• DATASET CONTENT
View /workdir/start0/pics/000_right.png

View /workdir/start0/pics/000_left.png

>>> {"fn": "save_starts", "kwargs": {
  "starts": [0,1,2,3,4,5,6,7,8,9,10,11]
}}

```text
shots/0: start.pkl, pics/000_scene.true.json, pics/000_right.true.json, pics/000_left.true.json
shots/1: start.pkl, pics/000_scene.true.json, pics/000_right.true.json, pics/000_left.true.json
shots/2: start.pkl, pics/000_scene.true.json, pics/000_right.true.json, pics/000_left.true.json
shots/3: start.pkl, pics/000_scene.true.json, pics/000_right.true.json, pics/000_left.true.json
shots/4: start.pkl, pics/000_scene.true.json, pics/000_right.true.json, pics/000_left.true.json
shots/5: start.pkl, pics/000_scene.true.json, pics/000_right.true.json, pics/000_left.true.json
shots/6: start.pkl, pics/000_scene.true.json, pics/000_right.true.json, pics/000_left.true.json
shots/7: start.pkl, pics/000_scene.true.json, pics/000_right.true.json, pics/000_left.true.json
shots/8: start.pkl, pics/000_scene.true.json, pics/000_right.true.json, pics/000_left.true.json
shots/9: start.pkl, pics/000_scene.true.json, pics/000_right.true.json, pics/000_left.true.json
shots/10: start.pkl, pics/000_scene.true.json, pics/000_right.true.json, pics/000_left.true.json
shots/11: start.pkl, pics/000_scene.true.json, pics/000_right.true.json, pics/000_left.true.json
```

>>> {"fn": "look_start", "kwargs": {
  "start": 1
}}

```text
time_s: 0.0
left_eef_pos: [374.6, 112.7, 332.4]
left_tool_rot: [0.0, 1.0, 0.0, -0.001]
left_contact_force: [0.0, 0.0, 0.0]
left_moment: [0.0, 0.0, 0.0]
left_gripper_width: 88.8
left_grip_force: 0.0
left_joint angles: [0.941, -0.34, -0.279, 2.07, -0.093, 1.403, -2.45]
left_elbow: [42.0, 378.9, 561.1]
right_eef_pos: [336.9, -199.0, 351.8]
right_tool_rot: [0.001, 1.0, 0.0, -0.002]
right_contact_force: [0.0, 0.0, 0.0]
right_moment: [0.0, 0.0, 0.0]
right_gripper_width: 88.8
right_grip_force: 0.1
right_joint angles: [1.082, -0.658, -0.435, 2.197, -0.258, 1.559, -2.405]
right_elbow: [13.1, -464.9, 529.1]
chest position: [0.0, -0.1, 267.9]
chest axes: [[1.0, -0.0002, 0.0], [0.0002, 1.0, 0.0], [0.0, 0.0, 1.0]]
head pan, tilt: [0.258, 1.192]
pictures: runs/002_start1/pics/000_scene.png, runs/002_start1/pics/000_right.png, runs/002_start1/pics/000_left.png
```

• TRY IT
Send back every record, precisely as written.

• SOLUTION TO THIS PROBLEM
View /workdir/start0/pics/000_right.png

View /workdir/start0/pics/000_left.png

>>> {"fn": "save_starts", "kwargs": {
  "starts": [0,1,2,3,4,5,6,7,8,9,10,11]
}}

```text
shots/0: start.pkl, pics/000_scene.true.json, pics/000_right.true.json, pics/000_left.true.json
shots/1: start.pkl, pics/000_scene.true.json, pics/000_right.true.json, pics/000_left.true.json
shots/2: start.pkl, pics/000_scene.true.json, pics/000_right.true.json, pics/000_left.true.json
shots/3: start.pkl, pics/000_scene.true.json, pics/000_right.true.json, pics/000_left.true.json
shots/4: start.pkl, pics/000_scene.true.json, pics/000_right.true.json, pics/000_left.true.json
shots/5: start.pkl, pics/000_scene.true.json, pics/000_right.true.json, pics/000_left.true.json
shots/6: start.pkl, pics/000_scene.true.json, pics/000_right.true.json, pics/000_left.true.json
shots/7: start.pkl, pics/000_scene.true.json, pics/000_right.true.json, pics/000_left.true.json
shots/8: start.pkl, pics/000_scene.true.json, pics/000_right.true.json, pics/000_left.true.json
shots/9: start.pkl, pics/000_scene.true.json, pics/000_right.true.json, pics/000_left.true.json
shots/10: start.pkl, pics/000_scene.true.json, pics/000_right.true.json, pics/000_left.true.json
shots/11: start.pkl, pics/000_scene.true.json, pics/000_right.true.json, pics/000_left.true.json
```

>>> {"fn": "look_start", "kwargs": {
  "start": 1
}}

```text
time_s: 0.0
left_eef_pos: [374.6, 112.7, 332.4]
left_tool_rot: [0.0, 1.0, 0.0, -0.001]
left_contact_force: [0.0, 0.0, 0.0]
left_moment: [0.0, 0.0, 0.0]
left_gripper_width: 88.8
left_grip_force: 0.0
left_joint angles: [0.941, -0.34, -0.279, 2.07, -0.093, 1.403, -2.45]
left_elbow: [42.0, 378.9, 561.1]
right_eef_pos: [336.9, -199.0, 351.8]
right_tool_rot: [0.001, 1.0, 0.0, -0.002]
right_contact_force: [0.0, 0.0, 0.0]
right_moment: [0.0, 0.0, 0.0]
right_gripper_width: 88.8
right_grip_force: 0.1
right_joint angles: [1.082, -0.658, -0.435, 2.197, -0.258, 1.559, -2.405]
right_elbow: [13.1, -464.9, 529.1]
chest position: [0.0, -0.1, 267.9]
chest axes: [[1.0, -0.0002, 0.0], [0.0002, 1.0, 0.0], [0.0, 0.0, 1.0]]
head pan, tilt: [0.258, 1.192]
pictures: runs/002_start1/pics/000_scene.png, runs/002_start1/pics/000_right.png, runs/002_start1/pics/000_left.png
```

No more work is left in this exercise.